Upon arriving at “Part III. The Fire Sermon,” whose violent title contrasts the previous two sections, the reader might expect that the language and the imagery will become powerful and chaotic like that of fire. This is not at all what happens: While in the first part of The Waste Land there was “no sound of water” (24) and in the second part the reader found himself in a room filled of worldly possessions (77-110) resembling Brueghel and Reuben’s Allegory of Sight, it is now a river—a long-standing representation of time and memory—that placidly greets the reader in”The Fire Sermon.”

But the river is polluted, the same way that Eliot believes our memory of the past to be sullied. “Part IV. Death by Water” follows the river out into the open sea where Phlebas’ bones are being picked by a current (312-16). He is lost to time and memory because he “forgot the cry of gulls, and the deep sea swell/ and the profit and loss” (313-14) and instead only looked forward (320). The poet’s admonition in this section to those who “turn the wheel and look windward” (320) is to remember (“consider”) Phlebas and his fate. Still the solution is not to look back—which a sailor ought not do—but to look down into the water, and remember what is carrying us to our destination, lest we forget that the very waters that aid us can also destroy us.

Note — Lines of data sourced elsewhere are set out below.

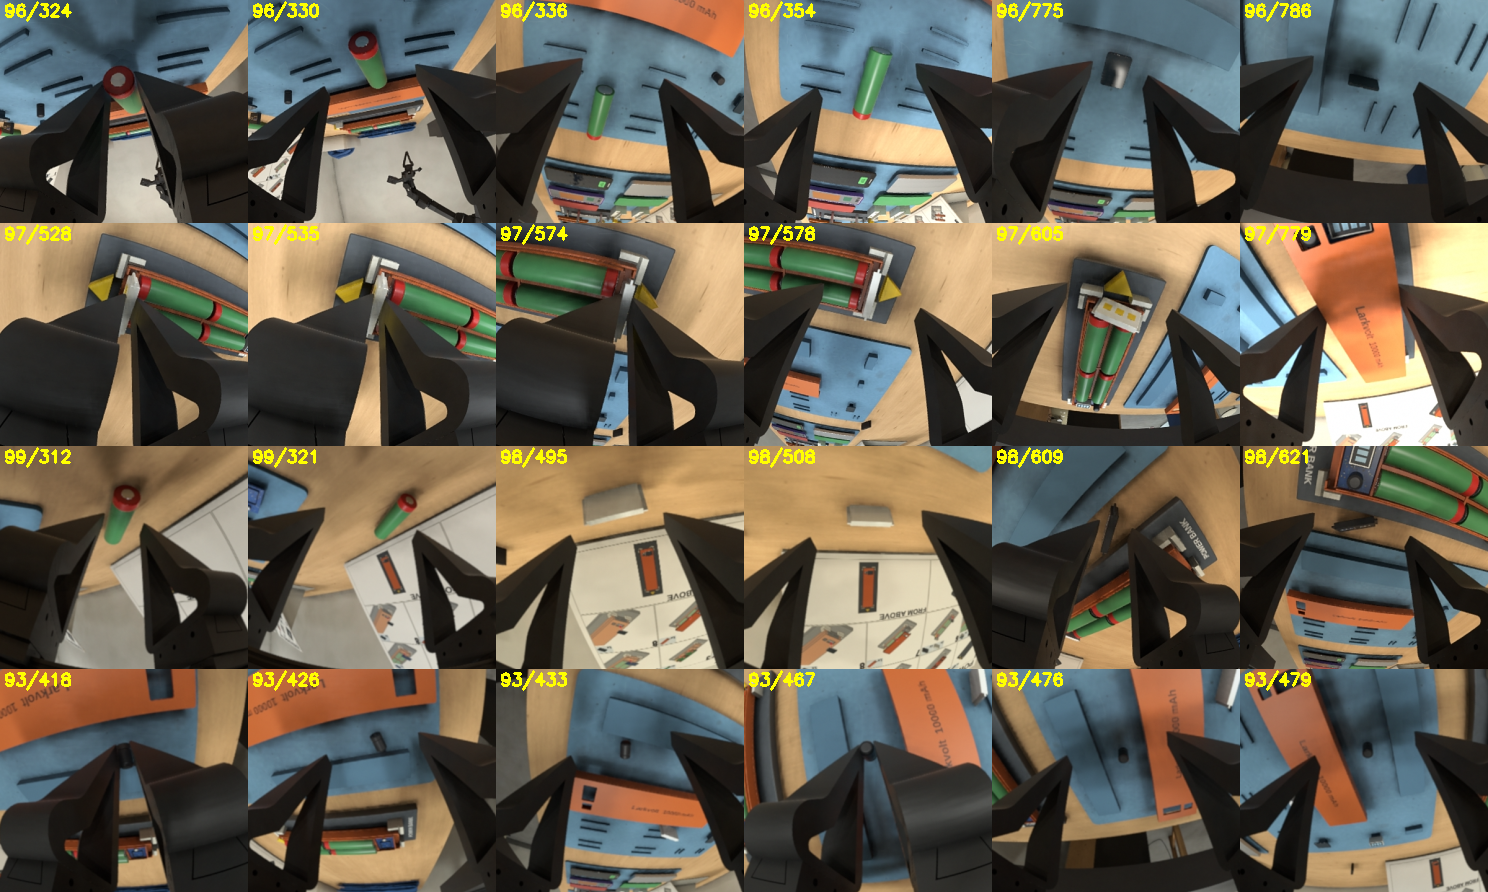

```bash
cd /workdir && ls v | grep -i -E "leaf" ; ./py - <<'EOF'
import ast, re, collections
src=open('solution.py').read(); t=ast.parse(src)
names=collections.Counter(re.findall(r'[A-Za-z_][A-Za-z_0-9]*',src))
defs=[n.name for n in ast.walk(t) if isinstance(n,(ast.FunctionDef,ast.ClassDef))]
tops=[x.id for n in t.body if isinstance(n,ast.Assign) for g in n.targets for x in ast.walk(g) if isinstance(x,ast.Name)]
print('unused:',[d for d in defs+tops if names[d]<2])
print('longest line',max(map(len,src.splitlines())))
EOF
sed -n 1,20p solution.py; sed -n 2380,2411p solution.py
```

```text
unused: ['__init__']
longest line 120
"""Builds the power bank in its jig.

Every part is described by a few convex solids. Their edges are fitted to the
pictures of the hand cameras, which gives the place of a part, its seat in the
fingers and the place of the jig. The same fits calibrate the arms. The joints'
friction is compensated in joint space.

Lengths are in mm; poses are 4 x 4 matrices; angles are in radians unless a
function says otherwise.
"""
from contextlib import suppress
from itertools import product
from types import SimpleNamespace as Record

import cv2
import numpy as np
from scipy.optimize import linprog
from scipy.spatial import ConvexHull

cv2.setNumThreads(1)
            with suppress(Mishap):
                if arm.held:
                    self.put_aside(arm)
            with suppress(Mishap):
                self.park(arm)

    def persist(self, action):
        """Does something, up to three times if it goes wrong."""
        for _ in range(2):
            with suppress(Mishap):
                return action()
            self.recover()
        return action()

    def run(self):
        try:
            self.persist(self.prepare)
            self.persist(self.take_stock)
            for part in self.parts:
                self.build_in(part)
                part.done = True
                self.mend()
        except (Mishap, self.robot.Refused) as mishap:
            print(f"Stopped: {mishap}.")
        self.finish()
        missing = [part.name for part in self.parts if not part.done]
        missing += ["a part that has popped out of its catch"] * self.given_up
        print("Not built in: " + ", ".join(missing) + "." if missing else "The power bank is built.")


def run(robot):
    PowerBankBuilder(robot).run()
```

The second and third stanzas of “Part V. What The Thunder Said” are replete with the word “water,” but the poet concludes by stating that there is none (358); “empty cisterns and exhausted wells” (384) are all that’s left. A journey along The Waste Land is bleak, and the ending to Eliot’s analysis of society is a harsh truth that we can only hope is not prognostic. Still there are places throughout the poem, namely in “The Fire Sermon,” that reveal a remedy, if not a hope, for our ailing society. By using St. Augustine’s Confessions and Buddha’s Fire Sermon, Eliot is reminding us that the answers to our soul’s depravity are all around us, in our collective culture—the books we read, the places we pass and inhabit, the music we listen to—but that culture can only survive if we remember it and keep it alive in our tradition. Without a collective memory, all we have are fragments to “shore against” our ruins (340). Memory to Eliot, then, is the salvation that we need. As memory is what saves man from depravity and loneliness, so reading the texts of time helps to keep our memory (and therefore ourselves) afloat in a sea of unknowing. There is an effect that comes from reading that taps into our sensory experience, which permits it to echo into the chambers of our memory. The senses, after all, create our ability to remember, and it is this remembrance that can free us from becoming prisoners of present by opening our memory to the past, where we might again hear the faint call of a familiar nightingale.